Turning to 2026, oil began at $60 a barrel. In mid-February it is around $65 a barrel, and while traders see “elevated risk compared to what they saw two months ago, they’re not panicking,” he added.

“I think there’s a reason we talk about the Strait of Hormuz the way we do,” Book interjected. “On a crude oil basis, we’re talking an enormous share of seaborn crude that could be interrupted in this narrow chokepoint,” he said. “Should there actually be an interruption in those flows, you’d have price consequences in the mid-double digits to low triple digits by most reasonable estimates… if a conflict goes beyond just instantaneous to several days.”

Then there’s the question of where the crude actually goes, Book continued.

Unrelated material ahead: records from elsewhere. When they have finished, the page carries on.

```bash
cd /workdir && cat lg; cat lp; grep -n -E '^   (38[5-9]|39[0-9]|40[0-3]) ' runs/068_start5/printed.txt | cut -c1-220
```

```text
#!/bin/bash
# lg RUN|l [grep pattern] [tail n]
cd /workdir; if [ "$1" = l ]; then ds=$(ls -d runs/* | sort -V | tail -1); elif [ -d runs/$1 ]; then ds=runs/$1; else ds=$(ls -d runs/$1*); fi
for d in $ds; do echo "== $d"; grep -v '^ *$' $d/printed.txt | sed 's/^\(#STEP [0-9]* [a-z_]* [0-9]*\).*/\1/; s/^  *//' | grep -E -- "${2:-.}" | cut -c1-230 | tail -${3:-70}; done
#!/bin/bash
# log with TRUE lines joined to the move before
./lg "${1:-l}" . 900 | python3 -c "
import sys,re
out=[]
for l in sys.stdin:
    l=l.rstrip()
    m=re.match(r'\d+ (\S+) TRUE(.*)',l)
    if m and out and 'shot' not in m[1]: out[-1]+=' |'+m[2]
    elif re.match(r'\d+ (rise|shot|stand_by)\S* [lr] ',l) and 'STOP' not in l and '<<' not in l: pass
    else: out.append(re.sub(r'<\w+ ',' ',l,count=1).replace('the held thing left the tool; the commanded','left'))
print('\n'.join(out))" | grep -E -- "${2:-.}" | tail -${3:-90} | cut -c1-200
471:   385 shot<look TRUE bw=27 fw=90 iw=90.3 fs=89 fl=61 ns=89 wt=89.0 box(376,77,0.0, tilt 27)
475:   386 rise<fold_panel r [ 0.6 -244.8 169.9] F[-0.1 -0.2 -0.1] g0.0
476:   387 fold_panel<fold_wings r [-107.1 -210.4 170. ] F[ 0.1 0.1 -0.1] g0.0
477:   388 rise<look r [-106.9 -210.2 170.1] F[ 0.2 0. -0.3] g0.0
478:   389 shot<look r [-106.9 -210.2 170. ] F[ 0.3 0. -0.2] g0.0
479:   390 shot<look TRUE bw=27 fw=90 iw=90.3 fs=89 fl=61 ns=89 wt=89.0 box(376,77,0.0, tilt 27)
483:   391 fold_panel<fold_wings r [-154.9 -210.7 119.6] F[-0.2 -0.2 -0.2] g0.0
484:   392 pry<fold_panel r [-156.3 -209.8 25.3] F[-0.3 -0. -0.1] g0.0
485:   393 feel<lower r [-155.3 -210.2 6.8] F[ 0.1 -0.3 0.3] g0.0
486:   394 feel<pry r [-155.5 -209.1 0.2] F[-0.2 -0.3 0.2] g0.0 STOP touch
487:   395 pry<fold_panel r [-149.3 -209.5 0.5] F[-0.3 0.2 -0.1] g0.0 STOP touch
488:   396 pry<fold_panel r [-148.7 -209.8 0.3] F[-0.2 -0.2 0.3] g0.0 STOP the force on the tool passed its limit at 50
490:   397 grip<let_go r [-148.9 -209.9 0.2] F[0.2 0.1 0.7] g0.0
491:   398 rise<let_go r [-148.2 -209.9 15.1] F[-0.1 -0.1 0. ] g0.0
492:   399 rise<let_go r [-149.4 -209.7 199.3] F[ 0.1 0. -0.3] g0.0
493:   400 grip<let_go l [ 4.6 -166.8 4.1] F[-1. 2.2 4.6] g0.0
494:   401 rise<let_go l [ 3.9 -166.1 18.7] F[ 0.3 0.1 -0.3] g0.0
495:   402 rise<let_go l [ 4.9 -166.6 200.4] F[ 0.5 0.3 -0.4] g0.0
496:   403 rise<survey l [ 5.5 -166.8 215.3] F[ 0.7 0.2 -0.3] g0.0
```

Roughly 90 percent of the crude oil going to Asia passes through the Strait of Hormuz. That situation could adversely affect China which has been and remains “Iran’s crude oil buyer of last resort, still taking down more than 90 percent on a trailing 12-month basis through January of this year,” he stated.

With indirect talks between American and Iranian officials continuing into the future, Majkut stressed the need to watch “US leadership and get their readout on the meetings as military equipment is moved into the region,” adding: “We’re going to be living with this tension for some time, and we’ll see what the markets decide the risks are.”

(Elaine Pasquini is a freelance journalist. Her reports appear in the Washington Report on Middle East Affairs and Nuze.Ink.)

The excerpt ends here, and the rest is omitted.